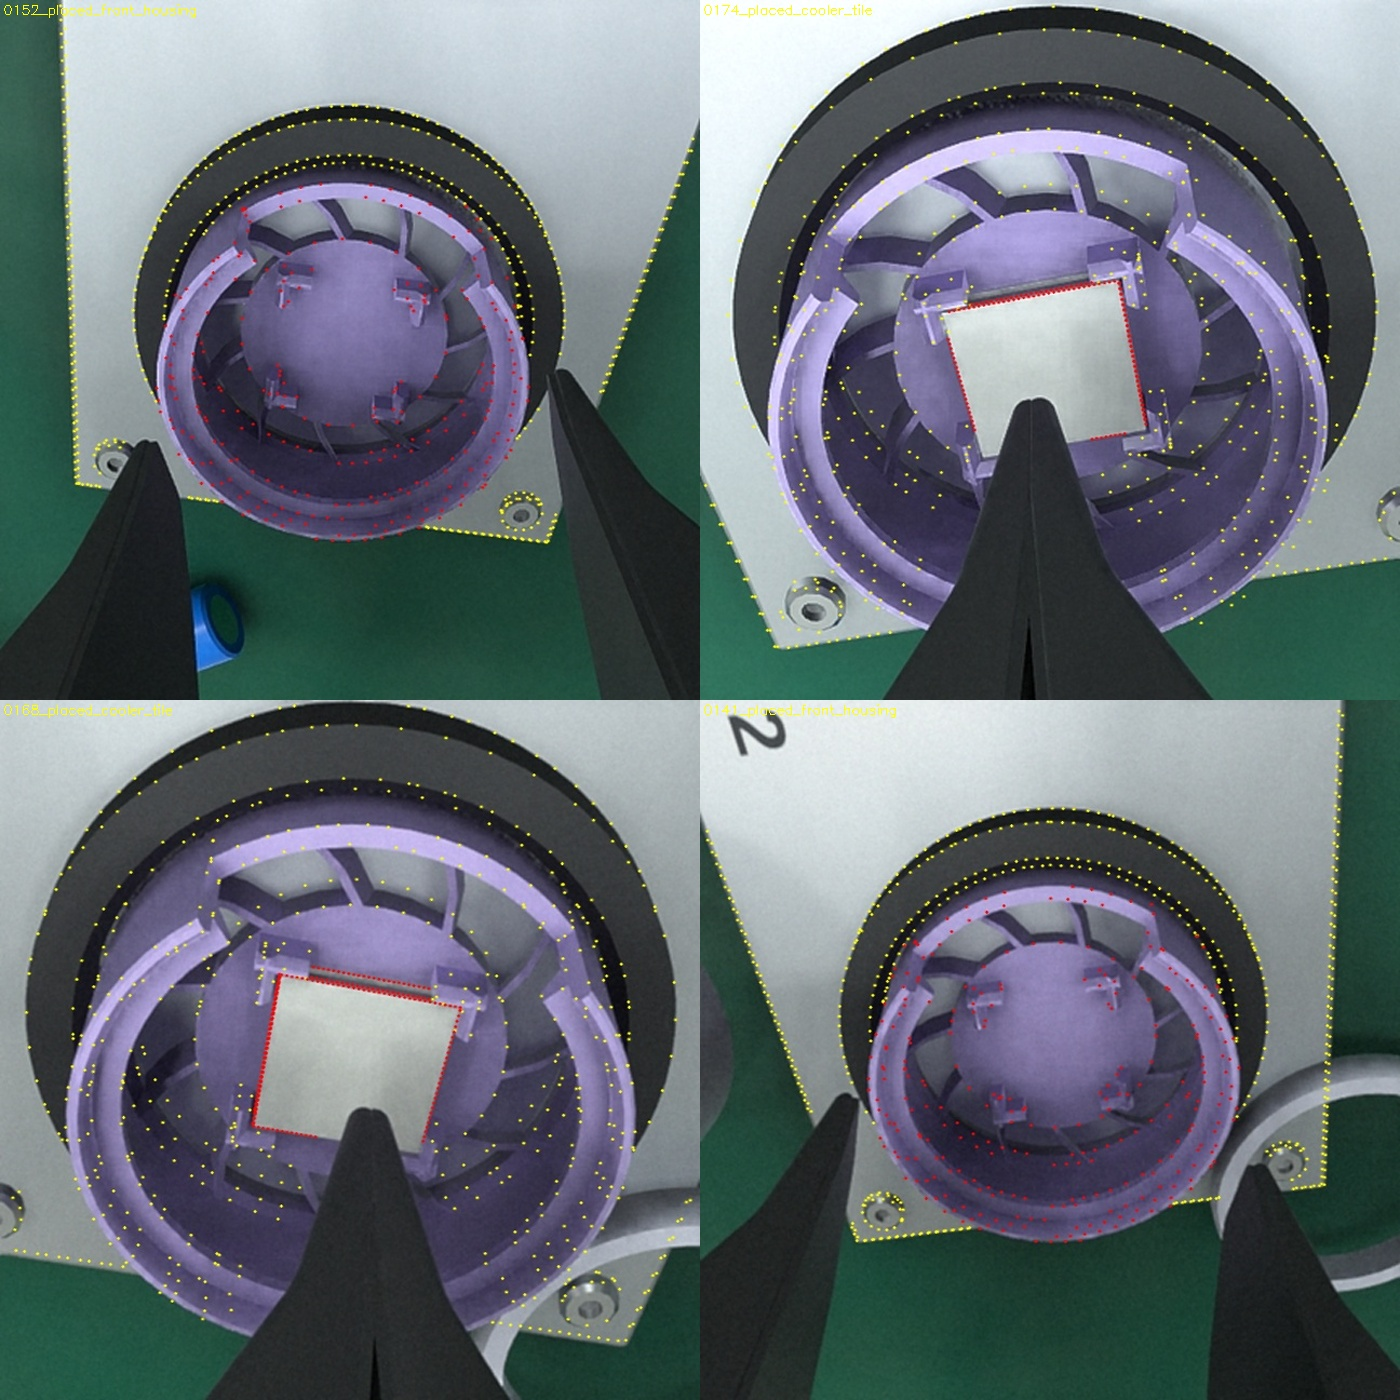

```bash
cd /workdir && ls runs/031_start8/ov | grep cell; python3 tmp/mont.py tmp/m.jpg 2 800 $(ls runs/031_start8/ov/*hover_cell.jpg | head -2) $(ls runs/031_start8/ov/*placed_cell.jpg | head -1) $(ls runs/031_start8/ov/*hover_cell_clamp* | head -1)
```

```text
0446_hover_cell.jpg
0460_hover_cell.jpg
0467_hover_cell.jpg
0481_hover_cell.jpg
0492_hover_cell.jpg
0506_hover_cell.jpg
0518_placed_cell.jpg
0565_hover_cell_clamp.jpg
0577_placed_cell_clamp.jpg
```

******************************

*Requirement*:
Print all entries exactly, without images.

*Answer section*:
```bash
cd /workdir && ls runs/031_start8/ov | grep cell; python3 tmp/mont.py tmp/m.jpg 2 800 $(ls runs/031_start8/ov/*hover_cell.jpg | head -2) $(ls runs/031_start8/ov/*placed_cell.jpg | head -1) $(ls runs/031_start8/ov/*hover_cell_clamp* | head -1)
```

```text
0446_hover_cell.jpg
0460_hover_cell.jpg
0467_hover_cell.jpg
0481_hover_cell.jpg
0492_hover_cell.jpg
0506_hover_cell.jpg
0518_placed_cell.jpg
0565_hover_cell_clamp.jpg
0577_placed_cell_clamp.jpg
```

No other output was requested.